The way I see this, you only need a SELECT query with a WHERE clause for a specific user:

//$id  - is the ID of the current user
$query = mysql_query("SELECT compat FROM users WHERE memberID='$id'");
$row = mysql_fetch_row($query);
$compat = $row['compat'];

That should do the job.

Member Avatar for flynismo

If it turns out to be that simple, I am going to jump out of my window, lol...
I'm going to give it a go, thank you for the help!

Member Avatar for Rhyan

Depending on php version and configuration mysql_fetch_row may return either a numerically or alphabetically indexed array, so $row may not return a value, as it may not find the array key requested.

If it happens - you have 2 options - either use mysql_fetch_assoc() wich returns an associative array (column names are array keys), or continue with fetch_row, but use $row[0] to access the first(and in your case the only) value in the array.

Member Avatar for flynismo

Oky, still having trouble.

I tried the first response,but got no output...so I'm trying the next suggestion.
Maybe my code isn't right?

$query = mysql_query( ' SELECT compat FROM keystone_user WHERE id = $userid ',  array( USER_TABLE, $_GET['id'], 'compat' ));
  
      $row = mysql_fetch_row($query);
   	  
      $compat = $row['compat'];
	  $t->assign('compat',"$compat");
	  echo $compat;

The script also uses smarty, and USER_TABLE in the above code is predefined as the user table I am accessing.

I tried to simply echo $compat, as well as assign it in smarty and call it with {$compat}, but either way, no dice :(

Edited by flynismo because: n/a
Member Avatar for flynismo

Here's an example of the script directly above the one I am entering; it is for searching for a user by his/her name, and this script works properly:

if( isset($_GET['username']) && $_GET['username'] != '') {
	$userid = $osDB->getOne( 'SELECT id FROM ! WHERE username = ? AND status = ? ', array( USER_TABLE, $_GET['username'], 'active' ) );

     $_REQUEST['id'] = $userid;
	if (!$userid || $userid =='') {
		/* No such user.

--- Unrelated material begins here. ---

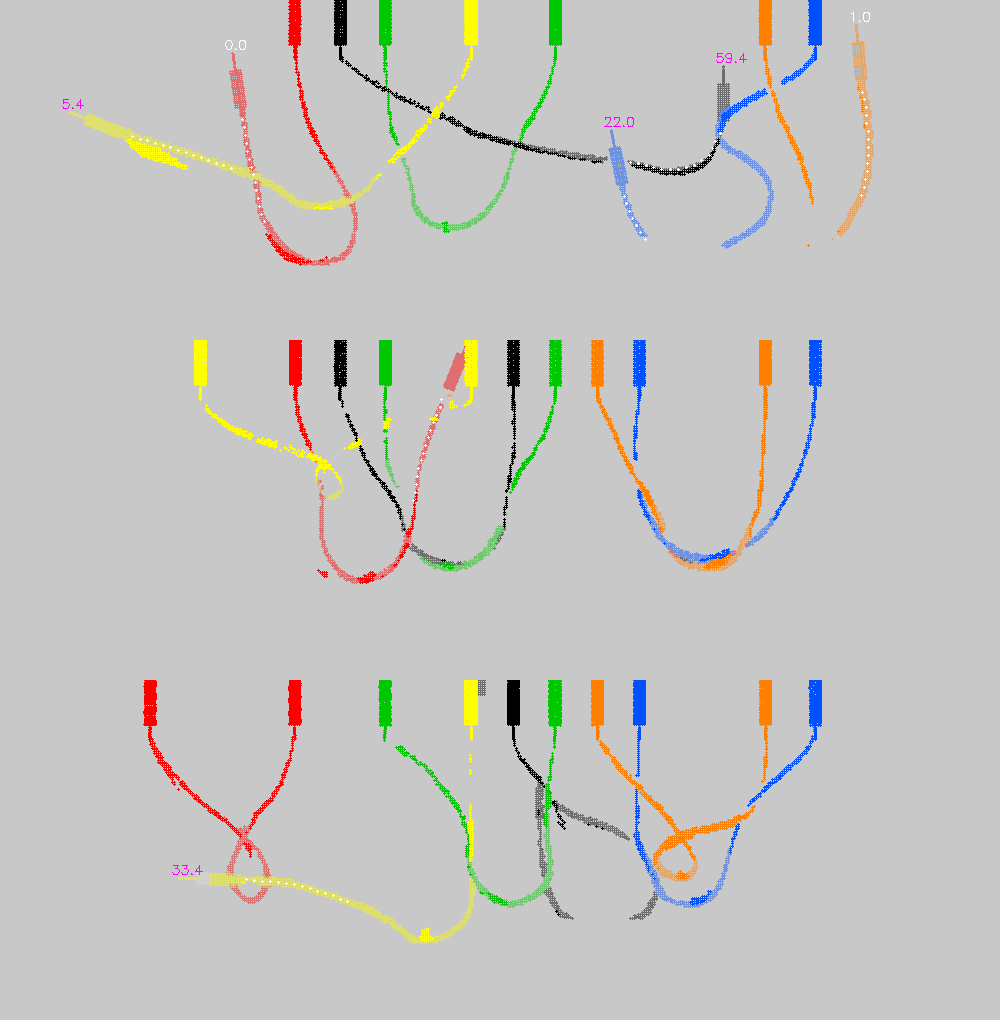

Display error message and exit */
		$t->assign('error_message', get_lang('no_such_user'));
		$t->assign('errid',"999");
		$t->assign('rendered_page', $t->fetch('nickpage.tpl'));
		$t->display('index.tpl');
		exit;
	}
}
Member Avatar for michelleradu

Instead of

$query = mysql_query( ' SELECT compat FROM keystone_user WHERE id = $userid ',  array( USER_TABLE, $_GET['id'], 'compat' ));

try

$query = mysql_query( " SELECT compat FROM keystone_user WHERE id = '$userid' ",  array( USER_TABLE, $_GET['id'], 'compat' ));
Member Avatar for flynismo

Instead of

$query = mysql_query( ' SELECT compat FROM keystone_user WHERE id = $userid ',  array( USER_TABLE, $_GET['id'], 'compat' ));

try

$query = mysql_query( " SELECT compat FROM keystone_user WHERE id = '$userid' ",  array( USER_TABLE, $_GET['id'], 'compat' ));

No luck...

I'm starting all over from scratch..here's what I have so far.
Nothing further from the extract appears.